Bien que son intégrité ait été partiellement altérée par une urbanisation incontrôlée durant la première moitié du XXe siècle, le site de Carthage garde l'essentiel des composantes qui caractérisent une ville antique : trame urbaine, lieux de rencontre (forum), de récréation (théâtre), de détente (thermes), de culte (temples), lieu d'habitat, etc. La conservation du site garantit le maintien du caractère intact des structures. Il continue toutefois à être confronté à de fortes pressions d'urbanisation, qui ont été en grande partie contenues grâce au classement national du Parc de Carthage-Sidi Bou-Saïd.

Authenticité (2009)

Les travaux de restauration et d'entretien effectués au cours des ans ont été faits dans le respect des chartes internationales et n'ont pas porté atteinte à l'authenticité des monuments et des vestiges du site de Carthage. Le site bénéficie d'un protocole d'entretien.

Besoins en matière de protection et de gestion (2009)

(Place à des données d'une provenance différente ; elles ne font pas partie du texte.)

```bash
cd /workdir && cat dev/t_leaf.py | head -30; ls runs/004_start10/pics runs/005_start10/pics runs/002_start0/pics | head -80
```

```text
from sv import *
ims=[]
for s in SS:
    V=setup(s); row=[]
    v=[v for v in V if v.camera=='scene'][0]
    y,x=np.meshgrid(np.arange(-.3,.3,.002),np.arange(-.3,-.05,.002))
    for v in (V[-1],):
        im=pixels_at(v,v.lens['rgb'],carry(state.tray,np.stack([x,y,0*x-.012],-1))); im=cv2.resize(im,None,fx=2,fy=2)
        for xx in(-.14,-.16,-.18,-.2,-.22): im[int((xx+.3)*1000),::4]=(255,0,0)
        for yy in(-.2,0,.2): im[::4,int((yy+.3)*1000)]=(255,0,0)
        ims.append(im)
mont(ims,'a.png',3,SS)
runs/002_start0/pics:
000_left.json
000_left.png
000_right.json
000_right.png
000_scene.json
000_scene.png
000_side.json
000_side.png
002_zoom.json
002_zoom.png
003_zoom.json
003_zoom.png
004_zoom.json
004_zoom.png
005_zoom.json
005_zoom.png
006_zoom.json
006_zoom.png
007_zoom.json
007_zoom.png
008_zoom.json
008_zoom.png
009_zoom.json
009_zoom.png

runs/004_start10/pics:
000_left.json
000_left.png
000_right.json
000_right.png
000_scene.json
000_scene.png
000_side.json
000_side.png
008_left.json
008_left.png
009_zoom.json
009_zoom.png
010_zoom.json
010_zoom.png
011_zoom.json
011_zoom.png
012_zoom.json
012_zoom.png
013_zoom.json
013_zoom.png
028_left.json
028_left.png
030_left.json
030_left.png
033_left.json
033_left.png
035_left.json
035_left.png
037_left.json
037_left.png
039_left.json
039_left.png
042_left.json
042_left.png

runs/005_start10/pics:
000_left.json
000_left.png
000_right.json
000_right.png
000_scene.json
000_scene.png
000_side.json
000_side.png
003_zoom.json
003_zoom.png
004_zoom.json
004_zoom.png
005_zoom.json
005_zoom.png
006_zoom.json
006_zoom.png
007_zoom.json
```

Le site de Carthage bénéficie du classement d'un grand nombre de ses vestiges comme monuments historiques (à partir de 1885). Sa protection est aussi assurée par le Décret 85-1246 du 7 octobre 1985 relatif au classement du site de Carthage-Sidi Bou Saïd, la loi 35-1994 relative à la protection du patrimoine archéologique, historique et des arts traditionnels et par l'arrêté de création du site culturel de Carthage du 16 septembre 1996. Une structure de conservation relevant de l'Institut National du Patrimoine est chargée de la sauvegarde et de la gestion du site. La gestion du bien est actuellement intégrée dans le plan d'aménagement urbain de la ville. Un plan de Protection et de Mise en Valeur, en cours de préparation, assurera la gestion du site.